Vibrant sericulture industry

Tipu sent emissaries to China and Oman to collect silkworms, thereby kickstarting a vibrant sericulture industry in Karnataka, says Suresh Jayaram, who was part of a recent panel discussion in the city, a panel that included Archana Hande and Jeevan Xavier.  

“Tipu has a very important role to play in textiles,” says Suresh, a Bengaluru-based artist and art historian. “He was someone who was a modernist, and he brought the material culture into Mysore,” he adds at the session titled Knots, Loops, Tangles: Exploring Bengaluru through Textiles, part of City Scripts, an annual urban writing festival organised by the Indian Institute for Human Settlements (IIHS). 
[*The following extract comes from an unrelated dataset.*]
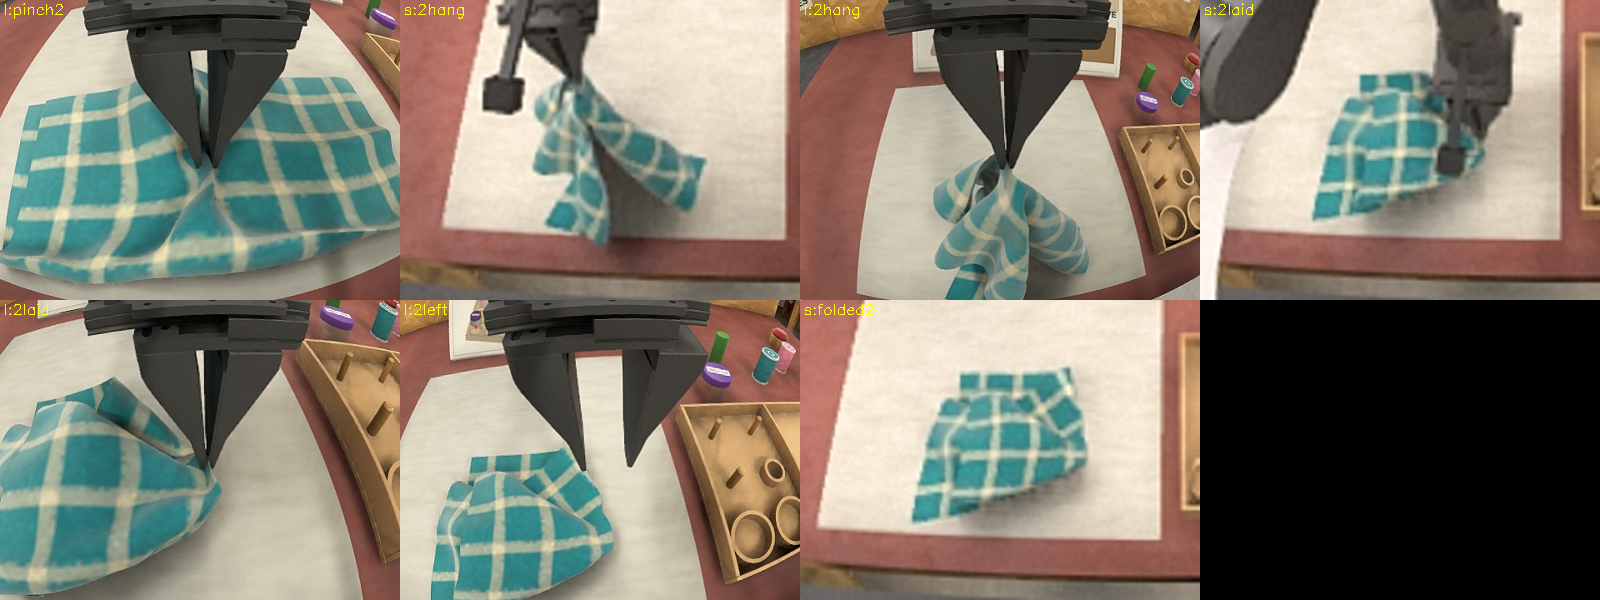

Besides Tipu’s contribution to the industry, the discussion revealed various aspects of the history of textiles in Bengaluru. Among the many important events that were discussed was the genesis of the Tata Silk Farm in the 1890s in the Chamrajpet area. “The industry benefited from the Tata silk farm,” says Suresh, pointing out that this changed the very nature of the industry. “It was no longer a small-scale industry. Silk was here to stay,” he says, before delving into a fascinating account of how silk, woven in Bengaluru for parachutes, was repurposed into wedding gowns that were worn across the world. 

A global commodity

But then again, silk has always been a global commodity, a point that was reiterated by Archana who spoke about the silk route, perhaps the earliest global trade route in history. Silk, she points out, was synonymous with China, which had been growing it for centuries and supplying silken thread worldwide. “Tipu brought the secret from there,” she says.

She also discussed the Jacquard loom and its impact. “Silk was no more of an exclusive material because of Jacquard. Even a middle-class person could buy it,” says Archana, who admits that she does not see the romance of handloom compared to the power loom. “The weaving technique was the same. Power loom helped the weavers (since they could scale up production),” she argues. 

City’s evolution

At the event, the panelists highlighted how slow the technological growth within the industry is and how weaving skills are in constant danger of going extinct. They also explored how the textile tradition played a significant role in shaping the city’s evolution―its impact on war, migration, urban planning and the economy.

“The first and second population spurt in Bengaluru was due to textiles,” believes Jeevan, pointing out that though the city is today called Silicon Valley, it was a textile town after agriculture died out. “Everything came from the fertile ecosystem it provided.”